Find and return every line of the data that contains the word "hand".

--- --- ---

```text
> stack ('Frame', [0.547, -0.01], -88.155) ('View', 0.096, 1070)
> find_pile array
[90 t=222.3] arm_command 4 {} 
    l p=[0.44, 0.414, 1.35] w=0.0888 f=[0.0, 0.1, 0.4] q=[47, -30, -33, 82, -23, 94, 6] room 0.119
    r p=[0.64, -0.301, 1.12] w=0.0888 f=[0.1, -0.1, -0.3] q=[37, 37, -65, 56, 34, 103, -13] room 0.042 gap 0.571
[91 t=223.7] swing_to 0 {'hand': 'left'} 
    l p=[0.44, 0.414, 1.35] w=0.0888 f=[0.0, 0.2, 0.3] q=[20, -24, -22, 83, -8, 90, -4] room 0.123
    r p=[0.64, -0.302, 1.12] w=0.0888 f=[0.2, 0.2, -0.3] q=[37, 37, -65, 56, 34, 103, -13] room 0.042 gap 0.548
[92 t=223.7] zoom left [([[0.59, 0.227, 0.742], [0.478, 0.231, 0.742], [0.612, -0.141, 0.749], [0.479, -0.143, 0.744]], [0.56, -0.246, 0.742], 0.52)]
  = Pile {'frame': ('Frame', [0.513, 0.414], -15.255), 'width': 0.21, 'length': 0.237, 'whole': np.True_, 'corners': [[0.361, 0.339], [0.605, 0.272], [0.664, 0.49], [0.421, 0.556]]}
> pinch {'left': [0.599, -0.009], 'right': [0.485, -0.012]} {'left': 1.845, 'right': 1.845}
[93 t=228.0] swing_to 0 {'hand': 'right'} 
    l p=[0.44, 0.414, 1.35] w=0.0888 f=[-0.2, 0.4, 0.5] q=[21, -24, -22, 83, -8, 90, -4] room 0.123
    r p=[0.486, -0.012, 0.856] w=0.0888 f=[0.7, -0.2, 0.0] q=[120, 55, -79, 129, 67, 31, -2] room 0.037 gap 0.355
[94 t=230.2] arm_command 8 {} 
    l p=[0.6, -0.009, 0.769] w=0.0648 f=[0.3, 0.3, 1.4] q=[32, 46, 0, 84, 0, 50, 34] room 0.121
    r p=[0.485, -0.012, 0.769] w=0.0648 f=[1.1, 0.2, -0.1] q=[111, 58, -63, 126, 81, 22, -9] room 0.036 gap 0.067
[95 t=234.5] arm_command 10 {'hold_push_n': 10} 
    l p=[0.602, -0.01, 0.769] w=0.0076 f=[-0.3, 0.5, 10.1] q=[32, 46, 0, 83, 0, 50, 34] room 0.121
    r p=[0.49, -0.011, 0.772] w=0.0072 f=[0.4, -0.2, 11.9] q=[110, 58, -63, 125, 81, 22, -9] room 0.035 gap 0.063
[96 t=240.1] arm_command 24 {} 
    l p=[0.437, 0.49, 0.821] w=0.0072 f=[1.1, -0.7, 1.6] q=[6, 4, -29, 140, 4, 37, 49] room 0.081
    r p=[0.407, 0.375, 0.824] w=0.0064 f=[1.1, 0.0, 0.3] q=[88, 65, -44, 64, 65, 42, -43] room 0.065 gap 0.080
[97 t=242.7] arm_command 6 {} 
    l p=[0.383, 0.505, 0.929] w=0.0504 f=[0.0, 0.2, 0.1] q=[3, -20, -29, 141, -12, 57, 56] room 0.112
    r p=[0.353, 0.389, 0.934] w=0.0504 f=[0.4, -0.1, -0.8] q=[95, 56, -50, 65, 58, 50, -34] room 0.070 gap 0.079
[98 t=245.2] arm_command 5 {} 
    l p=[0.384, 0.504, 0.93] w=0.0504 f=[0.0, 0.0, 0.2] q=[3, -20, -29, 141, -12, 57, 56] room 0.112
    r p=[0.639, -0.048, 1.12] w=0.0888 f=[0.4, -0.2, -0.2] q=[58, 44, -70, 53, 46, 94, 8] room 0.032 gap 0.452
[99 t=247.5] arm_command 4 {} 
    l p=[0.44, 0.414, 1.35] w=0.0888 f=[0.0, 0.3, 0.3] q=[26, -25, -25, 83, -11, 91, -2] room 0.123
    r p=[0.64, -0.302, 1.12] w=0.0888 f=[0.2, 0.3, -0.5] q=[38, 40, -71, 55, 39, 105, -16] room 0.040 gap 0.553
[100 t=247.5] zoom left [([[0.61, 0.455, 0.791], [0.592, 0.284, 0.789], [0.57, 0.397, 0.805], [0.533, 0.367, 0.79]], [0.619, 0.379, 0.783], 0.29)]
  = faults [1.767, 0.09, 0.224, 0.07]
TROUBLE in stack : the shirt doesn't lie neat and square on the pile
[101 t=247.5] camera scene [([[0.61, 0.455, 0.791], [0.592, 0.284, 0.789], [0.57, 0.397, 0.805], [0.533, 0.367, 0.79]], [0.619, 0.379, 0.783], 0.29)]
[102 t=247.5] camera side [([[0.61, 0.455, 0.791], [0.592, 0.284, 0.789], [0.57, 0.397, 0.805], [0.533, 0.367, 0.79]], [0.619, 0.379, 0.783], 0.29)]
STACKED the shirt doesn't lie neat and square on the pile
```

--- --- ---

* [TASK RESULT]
[91 t=223.7] swing_to 0 {'hand': 'left'} 
[93 t=228.0] swing_to 0 {'hand': 'right'} 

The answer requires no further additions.